The actress, obviously picking up what the interviewer was trying to put down, showed her media training prowess in her final retort with, “…I think I’m strong, and I think I also can be protective too…I think we can be both. I think it’s okay for us to be both strong, protected, and protective.”
For those not fluent in the language of microaggressions, the question seems harmless; however, for Black women who have historically been denied the privilege of softness and femininity, this felt like Misogynoir 101.
The line of questioning was clearly alluding to the Nov. 13 “Wicked: For Good” event in Singapore, when an aggressive fan ambushed Erivo’s film co-star, Ariana Grande, and she instinctively stepped in, pulling the man of Ariana Grande and demanding he let her go.
The internet soon twisted this human moment of protecting a friend into a meme-filled narrative that Erivo was a Hulk-like ‘bodyguard” shielding a fragile white woman.
Content creators like @TheFilmDiva on Instagram shared her thoughts on these ‘jokes’ acknowledging them as harmful and steeped in misogynoir.
The FabTV interview comes in stark comparison to Erivo’s recent appearance on Candice Brathwaite’s “Conversations with Candice” podcast.

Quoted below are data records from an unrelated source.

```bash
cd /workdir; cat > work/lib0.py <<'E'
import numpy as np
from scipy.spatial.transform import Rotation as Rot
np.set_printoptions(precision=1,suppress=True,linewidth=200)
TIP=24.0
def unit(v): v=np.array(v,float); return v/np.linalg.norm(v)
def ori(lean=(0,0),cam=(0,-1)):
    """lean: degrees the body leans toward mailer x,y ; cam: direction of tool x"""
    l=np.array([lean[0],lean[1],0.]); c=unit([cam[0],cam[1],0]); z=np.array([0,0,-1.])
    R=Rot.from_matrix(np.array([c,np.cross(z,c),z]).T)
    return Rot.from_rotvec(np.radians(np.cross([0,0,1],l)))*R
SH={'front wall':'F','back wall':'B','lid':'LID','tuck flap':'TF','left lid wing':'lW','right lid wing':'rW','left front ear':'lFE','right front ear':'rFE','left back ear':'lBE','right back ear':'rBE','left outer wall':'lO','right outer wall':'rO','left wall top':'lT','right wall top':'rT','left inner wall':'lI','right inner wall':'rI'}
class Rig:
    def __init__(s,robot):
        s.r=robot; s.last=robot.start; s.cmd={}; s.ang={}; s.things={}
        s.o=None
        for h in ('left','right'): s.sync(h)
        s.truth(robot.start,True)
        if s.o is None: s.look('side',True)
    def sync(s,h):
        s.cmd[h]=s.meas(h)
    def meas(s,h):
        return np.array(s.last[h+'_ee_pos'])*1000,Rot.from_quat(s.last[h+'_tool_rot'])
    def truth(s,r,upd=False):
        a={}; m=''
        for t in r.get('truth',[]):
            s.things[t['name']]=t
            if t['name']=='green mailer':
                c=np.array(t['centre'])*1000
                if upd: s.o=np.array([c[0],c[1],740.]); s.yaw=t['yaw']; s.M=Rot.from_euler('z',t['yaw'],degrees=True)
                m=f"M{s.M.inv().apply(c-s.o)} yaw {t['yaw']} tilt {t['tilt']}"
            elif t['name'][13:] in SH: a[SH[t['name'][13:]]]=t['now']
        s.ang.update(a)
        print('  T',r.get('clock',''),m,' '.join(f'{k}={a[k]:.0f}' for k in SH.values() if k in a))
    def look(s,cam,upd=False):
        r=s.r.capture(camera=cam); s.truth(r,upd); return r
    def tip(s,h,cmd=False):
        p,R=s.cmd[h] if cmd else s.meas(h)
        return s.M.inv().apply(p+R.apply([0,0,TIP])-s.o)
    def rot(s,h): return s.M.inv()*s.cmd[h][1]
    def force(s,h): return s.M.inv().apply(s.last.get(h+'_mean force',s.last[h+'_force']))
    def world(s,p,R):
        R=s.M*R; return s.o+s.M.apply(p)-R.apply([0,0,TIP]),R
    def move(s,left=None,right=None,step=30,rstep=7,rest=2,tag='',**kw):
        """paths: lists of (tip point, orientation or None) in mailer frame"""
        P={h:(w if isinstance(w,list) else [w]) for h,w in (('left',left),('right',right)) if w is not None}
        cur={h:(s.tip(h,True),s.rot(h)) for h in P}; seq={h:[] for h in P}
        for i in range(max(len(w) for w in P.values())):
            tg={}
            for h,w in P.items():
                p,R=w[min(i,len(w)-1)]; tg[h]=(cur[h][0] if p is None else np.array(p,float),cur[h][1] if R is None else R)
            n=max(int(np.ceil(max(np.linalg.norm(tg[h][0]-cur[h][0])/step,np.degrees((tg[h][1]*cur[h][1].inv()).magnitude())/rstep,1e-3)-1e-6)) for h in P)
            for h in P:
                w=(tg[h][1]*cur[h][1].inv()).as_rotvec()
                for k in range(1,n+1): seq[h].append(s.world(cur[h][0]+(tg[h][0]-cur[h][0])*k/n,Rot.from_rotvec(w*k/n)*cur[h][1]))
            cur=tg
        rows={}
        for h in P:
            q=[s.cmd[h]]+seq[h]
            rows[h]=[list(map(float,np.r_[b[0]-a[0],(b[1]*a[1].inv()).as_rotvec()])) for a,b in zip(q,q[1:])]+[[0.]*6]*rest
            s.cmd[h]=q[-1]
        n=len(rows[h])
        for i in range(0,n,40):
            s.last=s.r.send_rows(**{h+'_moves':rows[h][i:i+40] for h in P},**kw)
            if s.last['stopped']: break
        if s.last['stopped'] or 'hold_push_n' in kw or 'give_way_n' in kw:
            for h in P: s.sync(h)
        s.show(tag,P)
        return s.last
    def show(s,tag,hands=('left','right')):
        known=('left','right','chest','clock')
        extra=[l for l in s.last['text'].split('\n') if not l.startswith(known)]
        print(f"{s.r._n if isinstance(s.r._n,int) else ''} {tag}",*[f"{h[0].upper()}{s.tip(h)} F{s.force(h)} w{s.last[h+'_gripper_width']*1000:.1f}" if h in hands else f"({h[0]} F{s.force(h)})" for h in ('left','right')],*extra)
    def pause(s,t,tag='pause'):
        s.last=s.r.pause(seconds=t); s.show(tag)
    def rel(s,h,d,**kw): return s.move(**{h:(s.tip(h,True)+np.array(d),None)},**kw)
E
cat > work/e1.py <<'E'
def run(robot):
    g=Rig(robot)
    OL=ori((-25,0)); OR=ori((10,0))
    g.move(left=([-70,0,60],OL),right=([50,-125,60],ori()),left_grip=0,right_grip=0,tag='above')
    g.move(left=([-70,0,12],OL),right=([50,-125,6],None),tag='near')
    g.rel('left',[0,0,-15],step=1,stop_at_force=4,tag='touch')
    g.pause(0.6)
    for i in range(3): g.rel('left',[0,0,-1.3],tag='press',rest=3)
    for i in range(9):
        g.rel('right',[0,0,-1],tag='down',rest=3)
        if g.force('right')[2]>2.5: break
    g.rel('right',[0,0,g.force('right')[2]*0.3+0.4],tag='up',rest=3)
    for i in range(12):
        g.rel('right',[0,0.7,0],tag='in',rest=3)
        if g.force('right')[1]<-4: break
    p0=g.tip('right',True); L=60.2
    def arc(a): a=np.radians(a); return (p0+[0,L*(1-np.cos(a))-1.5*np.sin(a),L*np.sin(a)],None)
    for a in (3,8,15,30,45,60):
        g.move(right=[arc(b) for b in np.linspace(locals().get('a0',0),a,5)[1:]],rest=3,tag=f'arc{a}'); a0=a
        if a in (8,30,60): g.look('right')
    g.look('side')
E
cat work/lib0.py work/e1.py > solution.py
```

In that conversation, Erivo was allowed to be expansive, reflective, and fully human.
In particular, Brathwaite references a line in the “Wicked” film where Elphaba tells Glinda that she is ‘limited’ in her ability to change Oz and that Glinda must finish what she cannot.
The conversation hit differently, especially for Black women familiar with being overlooked and unheard in rooms they helped build. Erivo’s answer was layered in honesty as she spoke about impact, visibility, and what it means to try to change systems never designed with Black women in mind.
These two interviews show the stunning differences in how Black women are perceived versus who they actually are. Cynthia Erivo isn’t “tough.” She is talented, vulnerable, thoughtful, powerful, and deserving of the same range of humanity routinely afforded to others.